Untitled (portrait in profile), 1936




Untitled (portrait in profile), 1936

In this experimental series shown above, Maar combined one portrait with another that she likely produced for advertising purposes. The darkroom techniques she used here would appear again many decades later, in works she produced towards the end of her life. She created abstracted images by placing objects directly on the photosensitive paper before exposing them to light, and she superimposed negatives, scraped their surface, or corroded them using chemicals.












On assignment:

 In 1931 Maar set up studio with director and film-set designer Pierre Kefer at this family home just outside Paris. Specialising in portraits, nudes, fashion and advertising, the studio was as prolific as the artists were connected. Maar called this her 'worldly period' on account of their glamorous clientele.




Untitled (fashion photograph), 1936




Untitled (Nush Eluard), 1935




The Years Lie in Wait for You, 1935

Around 1934, Maar worked on beauty product advertisements for clients including Ambre Solaire and the hair care brand Petrole Hahn.

She likely made this work to advertise an anti-ageing cream. Maar created the photomontage by sandwiching together two negatives and printing them as one unified image. The woman is Maar's close friend Nush Eluard. The second negative depicts a spider's web.





Untitled (element for fashion photography), 1935




Untitled (fashion photograph), 1932-35




Shampoo or Woman's Hair with Soap, 1934




Untitled (photograph for advertisement), 1935


On the street:


Maar's street photography coincided with one of the most unstable periods of French political life. Following WWI and the 1929 economic crash, unemployment levels were high. Under the Third Republic there was a change of government every few months.

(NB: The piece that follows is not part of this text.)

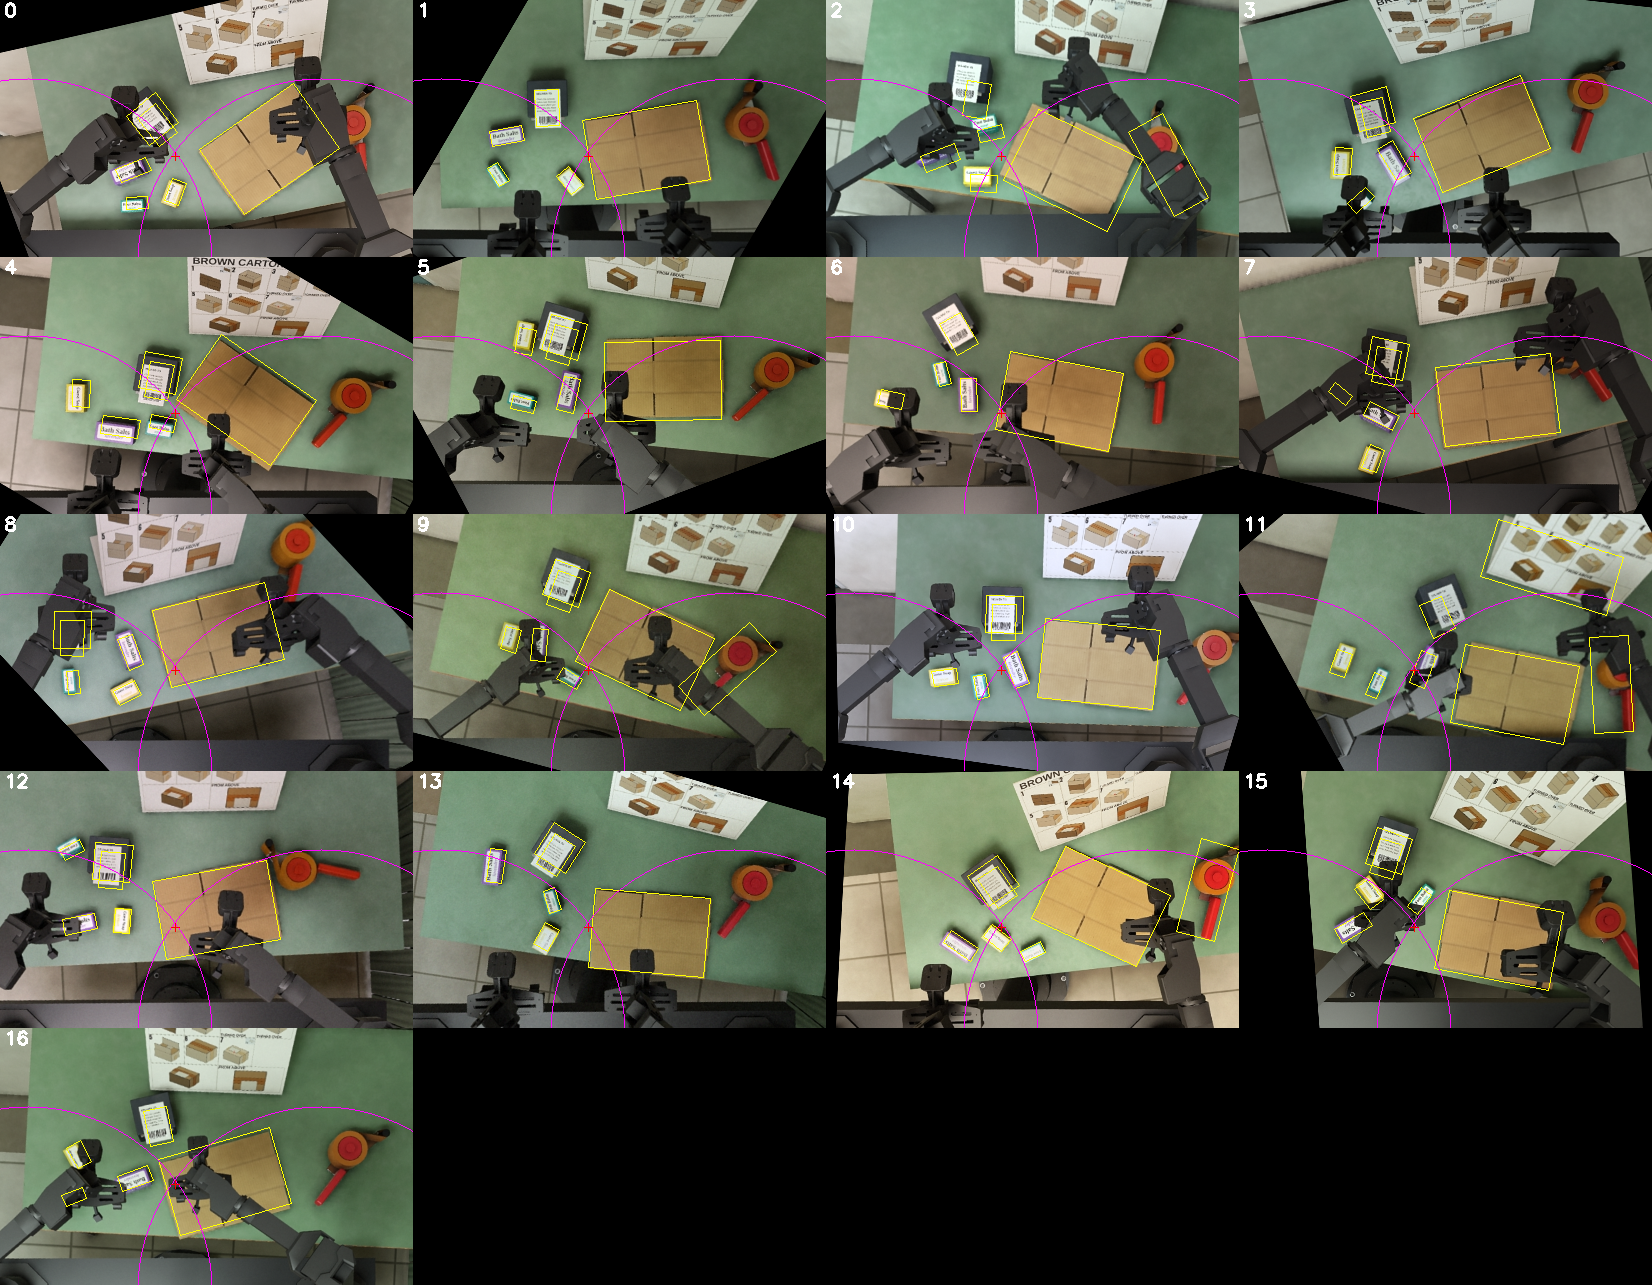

On 6 February 1934, right and extreme-right movements organised a demonstration that became the most violent to take place in Paris since the French Commune of 1870-71. It was followed by counter-demonstrations by left-wing movements - the first time the Socialists and the Communists united, forming the beginnings of the Popular Front political coalition. Their election to government in 1936 marked the beginning of social benefits in France.

Like many of her contemporaries, Maar felt compelled to record the lives of society's most disadvantaged. In 1933, without being commissioned by a newspaper or magazine, she travelled alone to the Costa Brava in Catalonia. In 1934 she went to London. On the outskirts of Paris she photographed 'La Zone', an undeveloped area that was home to about 40,000 citizens.

Political convictions motivated these projects. 'I was very much on the left at 25... not like now', she later said. She signed her name to Appel a la Lutte, the manifesto launched by surrealist poet Andre Breton in response to the riots by the far-right. She also participated in the anti-fascist movement Contre-Attaque.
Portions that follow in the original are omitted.